先に断わっておくと、あまり国連職員を目指すという考えはおススメしません。これは、国際公務員ブロガーの先駆者であった世界銀行の慶長さんが書かれていたことですが、国連職員になりたいというのはオリンピックに出たいというぐらいおかしな話で、オリンピック出場が競技種目を突き詰めていく中で出てくる目標であるように、国連職員というのもある特定の分野のスペシャリストとして仕事をする中で選択肢に入ってくるようなものだからです。

とは言え、既に国際教育協力を志していて、既に何らかの理由により国連職員・JPOを目指している方も少なくないと思うので、そういった方々のために筆を進めていきたいと思います。


1. 気をつけておきたい意外と見落としがちなJPO応募資格に関する注意点

JPOに応募するために、修士号と関連する職務経験二年が必要であるというのは結構有名なので、この点について見落とす人はほぼいないと思うので、大丈夫でしょう。特にこれからキャリアを築いていく若い人が注意する必要があるのは、国際機関での勤務経験についてです。

JPOは二度できないというのは至極当り前のことですが、

また,国際機関で P1 の fixed-term 契約又は同等以上の雇用形態により国際専門職員の勤務経験がある者についても,応募資格を満たしていても応募対象とはならない。

上記の点は、若い人がキャリア形成をしていくうえで頭に入れておいた方が良い点です。なぜなら、JPOを目指す上で国際機関のコンサルタントというのは有力なステップですが、その中で1年契約のポストオファーをもらえることがあるかもしれませんが、そういった機会は基本的に2年契約であるJPOの機会と天秤にかけられた方が良いからです。

私が正にこれに該当しました。私の場合、東大教育学部から神戸大学大学院国際協力研究科にストレートで進学し、修士の二年目の時に世界銀行でコンサルタントとして働き始めます。コンサルタントとして勤務しながら博士号を取得しようとしたのですが、一時帰国して実施した研究報告に対して当時の研究科長から生意気だというありがたいメールを頂き、頭に来たので半年で博士課程を退学しました。

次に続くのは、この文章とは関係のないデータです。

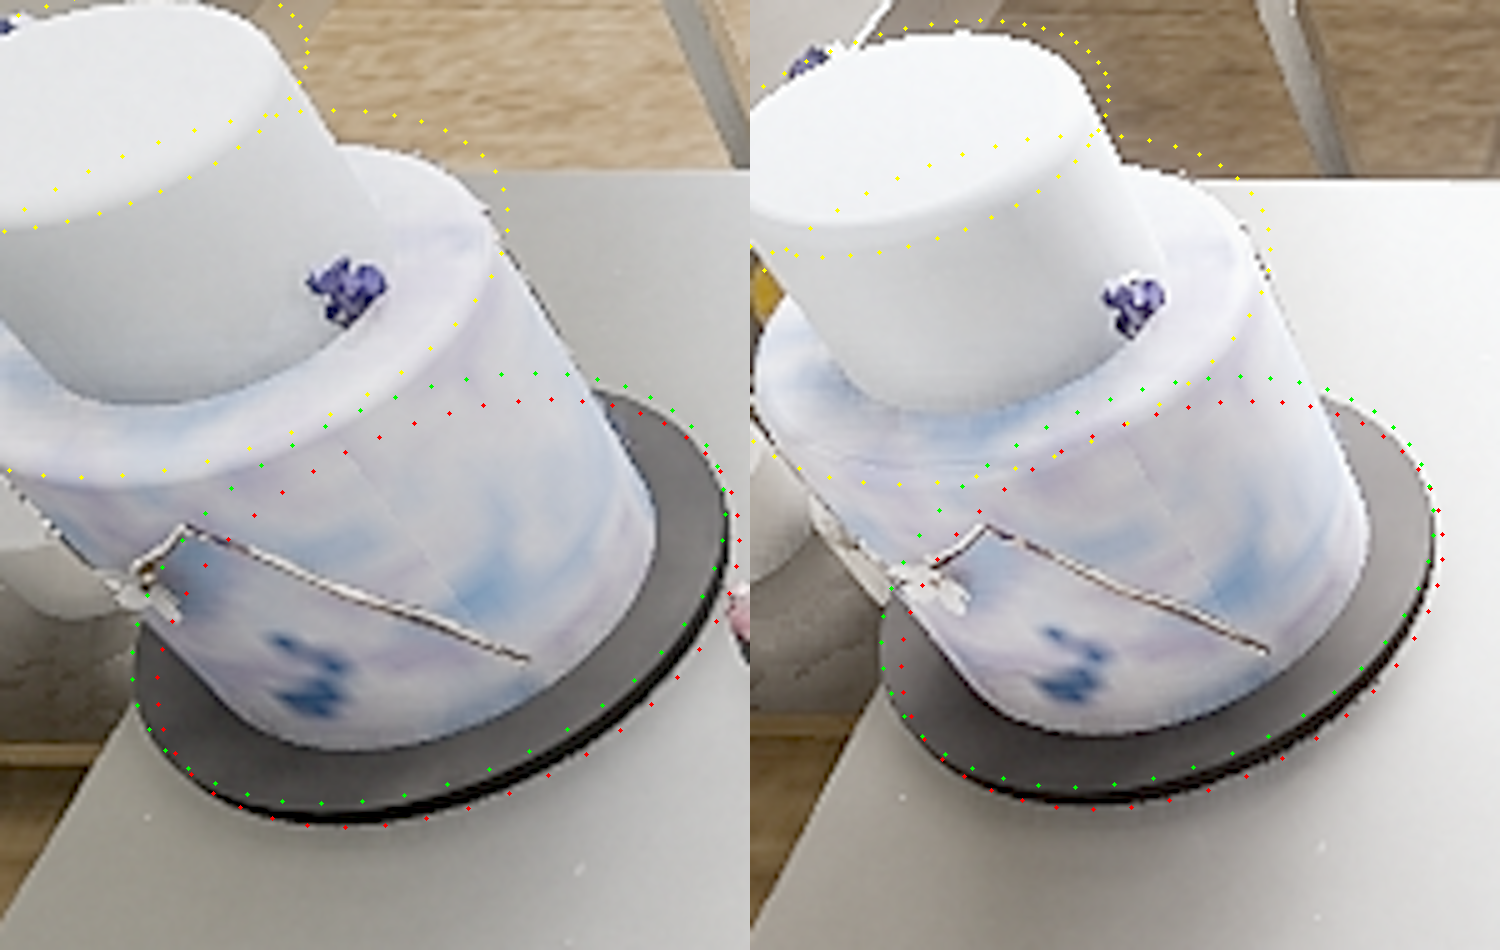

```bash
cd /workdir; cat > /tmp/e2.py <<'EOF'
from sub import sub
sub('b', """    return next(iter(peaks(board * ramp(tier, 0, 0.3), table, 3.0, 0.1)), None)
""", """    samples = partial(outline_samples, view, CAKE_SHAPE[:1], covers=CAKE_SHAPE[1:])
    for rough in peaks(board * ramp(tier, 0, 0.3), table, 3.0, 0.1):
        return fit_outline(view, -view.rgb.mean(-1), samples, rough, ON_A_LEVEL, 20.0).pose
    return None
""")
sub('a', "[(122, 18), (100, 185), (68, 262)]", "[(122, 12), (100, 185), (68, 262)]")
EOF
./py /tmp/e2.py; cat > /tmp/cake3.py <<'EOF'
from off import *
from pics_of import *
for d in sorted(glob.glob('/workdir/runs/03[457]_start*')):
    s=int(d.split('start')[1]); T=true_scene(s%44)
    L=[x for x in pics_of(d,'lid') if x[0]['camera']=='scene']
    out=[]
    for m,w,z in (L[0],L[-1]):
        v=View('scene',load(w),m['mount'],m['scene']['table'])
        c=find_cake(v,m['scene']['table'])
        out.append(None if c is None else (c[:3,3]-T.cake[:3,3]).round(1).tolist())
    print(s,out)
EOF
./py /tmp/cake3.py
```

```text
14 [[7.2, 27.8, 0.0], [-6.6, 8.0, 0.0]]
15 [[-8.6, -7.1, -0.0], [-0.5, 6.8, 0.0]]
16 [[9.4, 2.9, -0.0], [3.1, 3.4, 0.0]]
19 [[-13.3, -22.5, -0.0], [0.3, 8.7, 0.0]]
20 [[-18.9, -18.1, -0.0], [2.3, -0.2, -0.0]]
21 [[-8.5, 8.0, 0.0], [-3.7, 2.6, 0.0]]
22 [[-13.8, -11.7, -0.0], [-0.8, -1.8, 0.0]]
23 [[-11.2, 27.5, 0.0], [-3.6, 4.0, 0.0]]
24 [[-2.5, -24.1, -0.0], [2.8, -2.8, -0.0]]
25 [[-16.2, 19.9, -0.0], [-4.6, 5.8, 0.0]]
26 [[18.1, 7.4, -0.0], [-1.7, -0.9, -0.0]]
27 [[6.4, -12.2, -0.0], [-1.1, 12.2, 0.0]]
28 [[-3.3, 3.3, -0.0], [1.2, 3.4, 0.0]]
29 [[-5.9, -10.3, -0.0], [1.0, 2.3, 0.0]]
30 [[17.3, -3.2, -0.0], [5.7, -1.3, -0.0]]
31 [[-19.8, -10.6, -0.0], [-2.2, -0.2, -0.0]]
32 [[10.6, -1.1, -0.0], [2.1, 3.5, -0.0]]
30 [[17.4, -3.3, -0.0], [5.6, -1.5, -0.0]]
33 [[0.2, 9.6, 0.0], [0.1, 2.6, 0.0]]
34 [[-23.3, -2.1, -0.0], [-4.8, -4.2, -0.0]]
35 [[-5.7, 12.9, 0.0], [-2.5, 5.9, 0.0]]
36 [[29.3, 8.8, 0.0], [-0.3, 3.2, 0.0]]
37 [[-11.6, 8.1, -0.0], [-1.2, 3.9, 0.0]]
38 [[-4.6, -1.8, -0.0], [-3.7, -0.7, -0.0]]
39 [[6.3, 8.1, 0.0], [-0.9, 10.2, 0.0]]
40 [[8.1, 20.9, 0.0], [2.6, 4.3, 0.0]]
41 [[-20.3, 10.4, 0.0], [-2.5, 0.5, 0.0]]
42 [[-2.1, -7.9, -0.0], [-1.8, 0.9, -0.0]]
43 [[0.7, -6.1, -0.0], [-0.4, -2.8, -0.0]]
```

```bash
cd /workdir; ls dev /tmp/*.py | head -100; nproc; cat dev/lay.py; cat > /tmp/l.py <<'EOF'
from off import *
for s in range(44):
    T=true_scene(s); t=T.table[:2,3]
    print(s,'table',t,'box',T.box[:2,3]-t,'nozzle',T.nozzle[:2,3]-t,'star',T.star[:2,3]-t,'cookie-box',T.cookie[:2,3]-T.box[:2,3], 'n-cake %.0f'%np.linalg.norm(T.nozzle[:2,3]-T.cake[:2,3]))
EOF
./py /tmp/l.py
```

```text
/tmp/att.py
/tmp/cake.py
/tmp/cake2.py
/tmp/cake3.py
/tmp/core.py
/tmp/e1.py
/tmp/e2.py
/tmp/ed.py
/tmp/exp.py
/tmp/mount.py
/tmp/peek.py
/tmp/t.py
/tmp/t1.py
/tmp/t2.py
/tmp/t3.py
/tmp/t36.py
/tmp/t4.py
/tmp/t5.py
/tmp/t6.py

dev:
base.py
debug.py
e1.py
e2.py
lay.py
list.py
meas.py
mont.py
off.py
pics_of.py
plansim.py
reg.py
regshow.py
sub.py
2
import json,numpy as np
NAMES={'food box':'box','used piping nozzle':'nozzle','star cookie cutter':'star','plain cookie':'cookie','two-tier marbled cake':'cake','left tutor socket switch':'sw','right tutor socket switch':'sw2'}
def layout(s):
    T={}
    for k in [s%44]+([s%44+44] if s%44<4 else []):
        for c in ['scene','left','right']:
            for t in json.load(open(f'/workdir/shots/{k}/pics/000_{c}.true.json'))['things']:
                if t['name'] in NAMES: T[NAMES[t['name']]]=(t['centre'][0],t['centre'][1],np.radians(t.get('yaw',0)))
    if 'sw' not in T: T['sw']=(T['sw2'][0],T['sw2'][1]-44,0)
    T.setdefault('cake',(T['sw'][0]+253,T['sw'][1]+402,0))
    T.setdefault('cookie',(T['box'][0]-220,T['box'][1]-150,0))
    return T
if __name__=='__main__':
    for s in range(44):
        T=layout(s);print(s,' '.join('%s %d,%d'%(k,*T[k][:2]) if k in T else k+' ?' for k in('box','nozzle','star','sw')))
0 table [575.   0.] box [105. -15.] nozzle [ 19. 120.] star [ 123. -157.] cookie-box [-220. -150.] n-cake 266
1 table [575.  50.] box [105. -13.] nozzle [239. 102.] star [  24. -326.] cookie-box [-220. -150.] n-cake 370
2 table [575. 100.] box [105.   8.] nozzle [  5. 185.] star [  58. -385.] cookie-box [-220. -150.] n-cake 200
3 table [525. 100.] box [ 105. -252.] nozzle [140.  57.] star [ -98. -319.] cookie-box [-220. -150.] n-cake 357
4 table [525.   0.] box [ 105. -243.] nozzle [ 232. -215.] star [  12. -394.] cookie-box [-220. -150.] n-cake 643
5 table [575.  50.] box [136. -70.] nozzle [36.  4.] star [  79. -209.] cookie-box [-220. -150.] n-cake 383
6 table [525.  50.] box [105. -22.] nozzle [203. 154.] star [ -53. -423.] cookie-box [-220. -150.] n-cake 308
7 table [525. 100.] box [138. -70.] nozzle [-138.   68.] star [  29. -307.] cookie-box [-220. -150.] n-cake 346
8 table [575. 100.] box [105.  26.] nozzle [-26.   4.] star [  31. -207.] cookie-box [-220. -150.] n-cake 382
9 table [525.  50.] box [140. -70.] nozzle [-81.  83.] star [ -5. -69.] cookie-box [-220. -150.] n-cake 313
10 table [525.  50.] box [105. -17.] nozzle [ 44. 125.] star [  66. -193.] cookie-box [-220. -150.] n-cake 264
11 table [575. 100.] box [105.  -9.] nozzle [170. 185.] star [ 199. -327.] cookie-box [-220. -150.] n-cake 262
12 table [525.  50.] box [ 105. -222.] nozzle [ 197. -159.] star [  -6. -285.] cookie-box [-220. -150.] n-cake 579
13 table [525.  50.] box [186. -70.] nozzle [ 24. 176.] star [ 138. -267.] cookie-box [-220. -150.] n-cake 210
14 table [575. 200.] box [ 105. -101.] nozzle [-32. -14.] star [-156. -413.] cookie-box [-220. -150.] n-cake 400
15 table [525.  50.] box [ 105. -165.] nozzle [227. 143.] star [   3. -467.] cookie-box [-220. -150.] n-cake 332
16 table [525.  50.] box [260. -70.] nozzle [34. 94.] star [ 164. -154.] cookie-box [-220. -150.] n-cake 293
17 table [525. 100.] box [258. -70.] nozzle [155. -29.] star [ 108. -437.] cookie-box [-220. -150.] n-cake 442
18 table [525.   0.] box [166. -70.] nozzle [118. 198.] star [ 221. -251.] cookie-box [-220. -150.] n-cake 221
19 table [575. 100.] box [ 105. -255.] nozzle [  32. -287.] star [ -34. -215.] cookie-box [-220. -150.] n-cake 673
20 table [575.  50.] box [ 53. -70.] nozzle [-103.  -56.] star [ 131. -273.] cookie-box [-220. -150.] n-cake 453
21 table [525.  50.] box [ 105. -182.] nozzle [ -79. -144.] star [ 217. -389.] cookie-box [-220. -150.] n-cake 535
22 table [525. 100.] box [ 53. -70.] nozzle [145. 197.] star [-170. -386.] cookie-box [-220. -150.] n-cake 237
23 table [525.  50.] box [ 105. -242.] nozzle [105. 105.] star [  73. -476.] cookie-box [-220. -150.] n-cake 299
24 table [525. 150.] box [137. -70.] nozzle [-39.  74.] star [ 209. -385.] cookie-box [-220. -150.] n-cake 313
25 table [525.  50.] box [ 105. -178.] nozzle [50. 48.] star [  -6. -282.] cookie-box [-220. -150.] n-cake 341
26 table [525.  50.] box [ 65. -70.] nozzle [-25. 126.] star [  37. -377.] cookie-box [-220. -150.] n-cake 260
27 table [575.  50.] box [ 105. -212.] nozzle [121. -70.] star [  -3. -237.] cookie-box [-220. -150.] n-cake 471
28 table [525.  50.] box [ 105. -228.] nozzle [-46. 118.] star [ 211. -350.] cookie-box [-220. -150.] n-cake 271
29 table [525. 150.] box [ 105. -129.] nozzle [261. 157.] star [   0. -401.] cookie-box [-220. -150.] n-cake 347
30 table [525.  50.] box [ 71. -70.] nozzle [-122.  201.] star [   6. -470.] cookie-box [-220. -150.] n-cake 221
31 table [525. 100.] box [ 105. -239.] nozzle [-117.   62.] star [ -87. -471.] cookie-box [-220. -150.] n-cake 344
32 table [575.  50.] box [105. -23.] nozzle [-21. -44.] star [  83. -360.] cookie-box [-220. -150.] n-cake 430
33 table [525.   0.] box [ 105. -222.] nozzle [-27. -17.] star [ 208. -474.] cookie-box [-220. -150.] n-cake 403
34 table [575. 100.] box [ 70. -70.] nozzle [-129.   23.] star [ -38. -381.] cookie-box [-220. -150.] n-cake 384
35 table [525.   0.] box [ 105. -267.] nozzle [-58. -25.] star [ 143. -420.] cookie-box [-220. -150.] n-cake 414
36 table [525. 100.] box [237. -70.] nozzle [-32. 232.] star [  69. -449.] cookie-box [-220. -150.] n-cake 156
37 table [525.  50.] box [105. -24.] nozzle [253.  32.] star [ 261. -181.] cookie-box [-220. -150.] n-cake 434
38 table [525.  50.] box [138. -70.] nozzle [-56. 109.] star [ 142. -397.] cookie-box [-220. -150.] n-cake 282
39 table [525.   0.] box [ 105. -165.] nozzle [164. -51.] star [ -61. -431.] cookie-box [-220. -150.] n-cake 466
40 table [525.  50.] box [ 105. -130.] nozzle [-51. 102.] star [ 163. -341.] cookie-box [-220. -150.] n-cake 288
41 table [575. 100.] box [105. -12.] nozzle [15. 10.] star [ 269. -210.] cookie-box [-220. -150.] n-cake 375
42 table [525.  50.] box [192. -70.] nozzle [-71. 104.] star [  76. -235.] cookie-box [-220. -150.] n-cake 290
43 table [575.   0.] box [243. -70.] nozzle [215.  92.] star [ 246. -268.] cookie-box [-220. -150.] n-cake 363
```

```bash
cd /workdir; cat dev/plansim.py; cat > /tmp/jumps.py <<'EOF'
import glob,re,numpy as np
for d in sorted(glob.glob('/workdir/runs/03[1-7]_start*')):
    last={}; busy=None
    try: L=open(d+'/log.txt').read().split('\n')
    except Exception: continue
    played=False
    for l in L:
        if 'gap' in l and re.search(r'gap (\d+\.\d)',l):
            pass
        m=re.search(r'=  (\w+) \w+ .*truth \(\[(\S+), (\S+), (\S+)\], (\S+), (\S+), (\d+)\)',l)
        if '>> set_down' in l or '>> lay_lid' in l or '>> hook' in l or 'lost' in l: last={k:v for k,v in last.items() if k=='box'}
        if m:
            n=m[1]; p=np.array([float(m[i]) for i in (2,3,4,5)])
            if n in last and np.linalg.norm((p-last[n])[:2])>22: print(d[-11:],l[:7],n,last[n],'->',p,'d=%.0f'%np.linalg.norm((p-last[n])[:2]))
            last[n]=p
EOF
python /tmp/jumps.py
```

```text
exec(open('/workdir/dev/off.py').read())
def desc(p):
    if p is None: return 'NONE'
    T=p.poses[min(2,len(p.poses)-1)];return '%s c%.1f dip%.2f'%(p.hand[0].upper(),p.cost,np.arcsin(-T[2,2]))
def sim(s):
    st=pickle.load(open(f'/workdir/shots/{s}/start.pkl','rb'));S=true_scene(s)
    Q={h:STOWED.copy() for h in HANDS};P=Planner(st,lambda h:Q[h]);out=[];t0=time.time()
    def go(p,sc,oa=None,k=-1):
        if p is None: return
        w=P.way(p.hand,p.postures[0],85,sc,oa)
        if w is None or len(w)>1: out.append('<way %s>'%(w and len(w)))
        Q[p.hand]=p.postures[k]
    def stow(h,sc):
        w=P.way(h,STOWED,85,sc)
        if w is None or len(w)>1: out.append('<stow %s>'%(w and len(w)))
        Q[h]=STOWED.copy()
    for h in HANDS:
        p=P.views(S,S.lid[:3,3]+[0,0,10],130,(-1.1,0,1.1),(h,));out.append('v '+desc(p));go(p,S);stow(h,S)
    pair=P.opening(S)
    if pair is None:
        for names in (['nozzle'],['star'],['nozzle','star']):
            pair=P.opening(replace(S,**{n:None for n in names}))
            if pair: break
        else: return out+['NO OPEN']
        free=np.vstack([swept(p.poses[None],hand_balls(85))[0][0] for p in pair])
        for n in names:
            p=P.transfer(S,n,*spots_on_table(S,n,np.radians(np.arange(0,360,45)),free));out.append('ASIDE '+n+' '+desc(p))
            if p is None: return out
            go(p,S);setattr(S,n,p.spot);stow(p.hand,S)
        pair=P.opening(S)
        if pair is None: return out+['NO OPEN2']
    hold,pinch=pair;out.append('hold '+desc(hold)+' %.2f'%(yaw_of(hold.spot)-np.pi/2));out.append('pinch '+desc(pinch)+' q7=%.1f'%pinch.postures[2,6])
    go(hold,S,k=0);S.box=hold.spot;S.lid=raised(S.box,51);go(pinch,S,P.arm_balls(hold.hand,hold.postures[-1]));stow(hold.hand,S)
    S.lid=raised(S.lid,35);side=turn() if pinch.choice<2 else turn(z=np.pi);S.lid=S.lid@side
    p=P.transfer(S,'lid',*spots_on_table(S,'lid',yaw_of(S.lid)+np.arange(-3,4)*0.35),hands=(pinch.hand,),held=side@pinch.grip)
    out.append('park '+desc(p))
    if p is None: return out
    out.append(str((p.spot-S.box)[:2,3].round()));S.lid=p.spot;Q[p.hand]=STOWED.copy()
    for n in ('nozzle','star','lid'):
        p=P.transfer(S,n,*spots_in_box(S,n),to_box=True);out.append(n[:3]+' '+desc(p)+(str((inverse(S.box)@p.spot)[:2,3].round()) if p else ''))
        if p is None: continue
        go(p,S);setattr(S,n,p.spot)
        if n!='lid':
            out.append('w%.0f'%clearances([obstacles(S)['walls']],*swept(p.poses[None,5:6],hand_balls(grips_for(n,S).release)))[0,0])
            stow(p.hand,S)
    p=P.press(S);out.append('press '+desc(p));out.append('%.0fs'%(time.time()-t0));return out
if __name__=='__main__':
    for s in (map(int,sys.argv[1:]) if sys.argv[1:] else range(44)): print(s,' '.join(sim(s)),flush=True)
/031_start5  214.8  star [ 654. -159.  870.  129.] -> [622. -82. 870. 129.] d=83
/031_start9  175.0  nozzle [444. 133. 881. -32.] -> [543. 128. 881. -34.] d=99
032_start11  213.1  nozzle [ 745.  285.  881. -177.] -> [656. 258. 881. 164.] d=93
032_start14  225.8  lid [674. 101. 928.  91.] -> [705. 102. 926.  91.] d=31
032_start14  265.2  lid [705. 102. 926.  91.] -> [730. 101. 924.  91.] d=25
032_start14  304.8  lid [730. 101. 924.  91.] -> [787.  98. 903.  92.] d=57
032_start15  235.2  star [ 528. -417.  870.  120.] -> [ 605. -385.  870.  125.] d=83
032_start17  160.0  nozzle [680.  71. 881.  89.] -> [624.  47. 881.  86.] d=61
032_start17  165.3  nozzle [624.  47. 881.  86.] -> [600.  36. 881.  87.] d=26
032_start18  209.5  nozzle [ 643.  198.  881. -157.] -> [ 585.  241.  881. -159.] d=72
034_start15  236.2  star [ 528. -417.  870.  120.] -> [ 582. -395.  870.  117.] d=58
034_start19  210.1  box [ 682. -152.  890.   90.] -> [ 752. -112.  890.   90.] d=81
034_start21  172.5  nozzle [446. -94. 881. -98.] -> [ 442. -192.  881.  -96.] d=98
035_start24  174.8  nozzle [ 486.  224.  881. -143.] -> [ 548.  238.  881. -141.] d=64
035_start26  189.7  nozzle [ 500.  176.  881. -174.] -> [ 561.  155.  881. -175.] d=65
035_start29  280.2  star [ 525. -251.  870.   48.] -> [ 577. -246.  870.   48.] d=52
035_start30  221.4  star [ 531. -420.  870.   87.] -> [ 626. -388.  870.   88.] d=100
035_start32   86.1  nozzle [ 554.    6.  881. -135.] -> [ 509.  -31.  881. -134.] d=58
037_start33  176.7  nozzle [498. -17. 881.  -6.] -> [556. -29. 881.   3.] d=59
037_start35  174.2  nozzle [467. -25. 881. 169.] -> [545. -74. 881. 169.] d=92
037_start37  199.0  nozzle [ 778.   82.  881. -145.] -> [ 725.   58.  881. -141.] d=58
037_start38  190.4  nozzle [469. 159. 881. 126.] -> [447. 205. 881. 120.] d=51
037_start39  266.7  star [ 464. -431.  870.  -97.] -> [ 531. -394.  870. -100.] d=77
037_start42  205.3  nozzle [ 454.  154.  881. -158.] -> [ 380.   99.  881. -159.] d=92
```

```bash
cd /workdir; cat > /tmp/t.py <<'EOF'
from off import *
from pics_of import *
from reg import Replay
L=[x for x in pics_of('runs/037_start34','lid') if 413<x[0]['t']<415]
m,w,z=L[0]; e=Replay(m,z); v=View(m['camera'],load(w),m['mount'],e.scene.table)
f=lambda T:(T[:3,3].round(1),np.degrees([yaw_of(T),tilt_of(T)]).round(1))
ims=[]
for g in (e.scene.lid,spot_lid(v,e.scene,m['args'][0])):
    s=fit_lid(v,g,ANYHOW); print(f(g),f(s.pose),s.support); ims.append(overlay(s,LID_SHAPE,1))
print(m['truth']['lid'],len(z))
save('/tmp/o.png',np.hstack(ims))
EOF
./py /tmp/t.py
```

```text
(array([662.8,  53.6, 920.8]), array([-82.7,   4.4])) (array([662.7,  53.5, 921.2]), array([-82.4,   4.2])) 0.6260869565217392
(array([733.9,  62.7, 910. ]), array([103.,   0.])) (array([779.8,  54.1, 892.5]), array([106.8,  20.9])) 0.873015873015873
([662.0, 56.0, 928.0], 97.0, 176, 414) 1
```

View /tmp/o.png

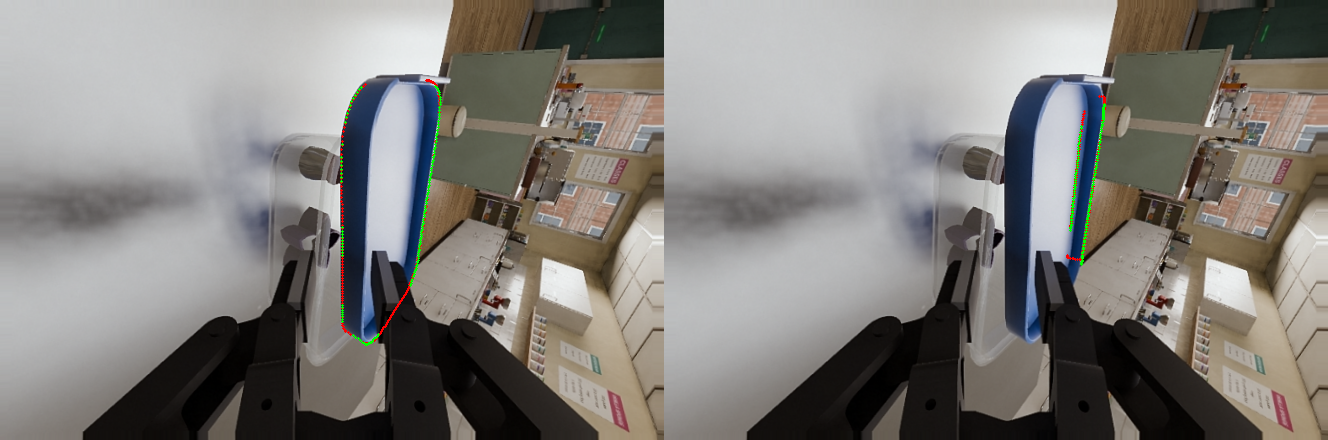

国際協力自体がめんどくさくなったので世銀も辞めようと思ったのですが、上司に引き留められて世銀に残ることになります。

世界銀行には当時Junior Professional Associate(JPA)という28歳以下限定で、2年間正規スタッフとして雇用されるものの、2年契約後2年間世界銀行で勤務できないという、今のWBG Analyst Programの基となった契約形態が存在していました。

神戸大学の博士課程を退学しましたが博士号は欲しい、でも出願の準備に時間がかかる、米国の博士課程へ行ったら2年間はコースワークで動けない、この2年契約が切れるタイミングで上司も定年退職、という当時の私にはうってつけのプログラムでした。

というわけで、退学したタイミングと世界銀行の会計年度の噛み合わせから、ほぼまるっと一年コンサルタントとして勤務したのちに、JPAとして2年間勤務しました。

ここで勘の鋭い人は、なぜPhDに行くためにJPAの契約を取ったのに、まだ博士課程の3年目なんだと思うかもしれません。ご指摘の通りで、JPAの契約中に結婚し、当時の配偶者は同じ分野の博士課程の学生で現地調査をする予定だったので、JPOでユニセフの現地事務所へ行き一緒に暮らす事にしました、何ともいい加減なキャリアなものです。ちなみにですが、JPOの途中に事務所を変えたのは離婚が原因ですし、JPO終了後にもらった契約延長のオファーも当時の彼女・今の配偶者がいる所で仏語の勉強をするために蹴ったので、終始グダグダの良い子はまねしてはいけないJPOです(注:その後、ユニセフ・マラウイ事務所に正規職員として赴任しているので、外務省が課す努力義務は満たしているはずです)。ただ、国連職員を目指したのも、幼馴染の女の子の夢を叶えたいという理由だったので、そういう意味では非常にダメな一貫性があります。

話を元に戻すと、ここで私の元々の勤務先である世界銀行の職員としての経験が、偶然にもというか実際の所どうなのか今でも確信がありませんが、外務省の規定する「国際専門職員」に該当しなかったので、JPAの契約が終わるタイミングで、JPOとしてユニセフ・ジンバブエ事務所へ行くことができました。

私の経験のように国際機関にはジュニア向けの雇用があったり、一年契約で職員として働くオファー(ユネスコのプロジェクトアポイントメントがこれに該当するはずです)があったりしますが、これらはJPOの2年間+3年目の可能性と天秤にかけてしっかりと考えた方が良さそうですし、場合によってはオファーを受けてもJPOに行くために蹴った方が良い局面もきっとあるでしょう。

※ちなみにですが、世界銀行のJPOはユニセフでのJPO終了後のどこかのタイミングで合格したので(←時期はぼかさせて頂きました)、外務省のJPOのような縛りはありません。